Le couple, voilà un des sujets chers à la compagnie tg STAN. L’année dernière, ils jouaient déjà au théâtre de la Bastille – leur havre à Paris –, les Scènes de la vie conjugale d’après Bergman. On assistait à la lente dissolution d’un couple sur un plateau, un couple qui se déchirait et explosait en vol, avant de se retrouver amants de nouveau, alors que chacun s’était remarié de son côté. C’est cet amour imparfait, violent et meurtrier, qui restait à la fin : terrestre.
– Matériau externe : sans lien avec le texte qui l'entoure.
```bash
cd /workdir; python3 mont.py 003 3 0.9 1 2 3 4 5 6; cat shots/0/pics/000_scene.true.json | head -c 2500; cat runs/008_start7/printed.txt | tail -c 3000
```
Avec Trahisons, on n’assiste pas à cette lente décrépitude, ou plutôt de manière inversée, puisque la pièce commence à la fin (les amants se revoient après leur séparation) et remonte le fil de leur histoire.

Cette histoire d’amour à trois (le mari, Robert, l’amant et meilleur ami du mari, Jerry, et la femme, Emma) a tout d’un vaudeville. Le tg STAN a décidé de jouer la pièce de Pinter sur un registre résolument tragi-comique : on s’amuse beaucoup pendant une heure et demie. La distribution est impeccable, les acteurs du tg STAN comme d’habitude excellents. « Assez naturellement, nous nous sommes distribués les rôles » : « Comme j’avais été en couple assez longtemps avec Jolente, c’était assez logique que je sois le mari, d’autant que nous faisons partis tous les deux de la même compagnie ; de son côté, Robby Cleiren étant un “visiteur” au sein de la compagnie, il serait l’amant de Jolente ». C’est peut-être dans leur respect des pauses du texte de Pinter que le tg STAN réussit le mieux à installer une tension dramatique. Malgré la mise en scène très dépouillée (sous un néon blafard au début, une table, deux chaises et quelques verres), on est suspendu à ces silences gênants, où se révèlent la tromperie et la trahison.

Cette compagnie belge a pour habitude de ne pas répéter, de strictement parler. Ils se réunissent, discutent des intentions de l’auteur, de la psychologie des personnages et font parfois des italiennes (sans mettre le ton). D’où l’impression d’improvisation, d’un théâtre en train de se faire – plus captivant que bien des comédiens qui déclament parfois un peu mécaniquement leur texte.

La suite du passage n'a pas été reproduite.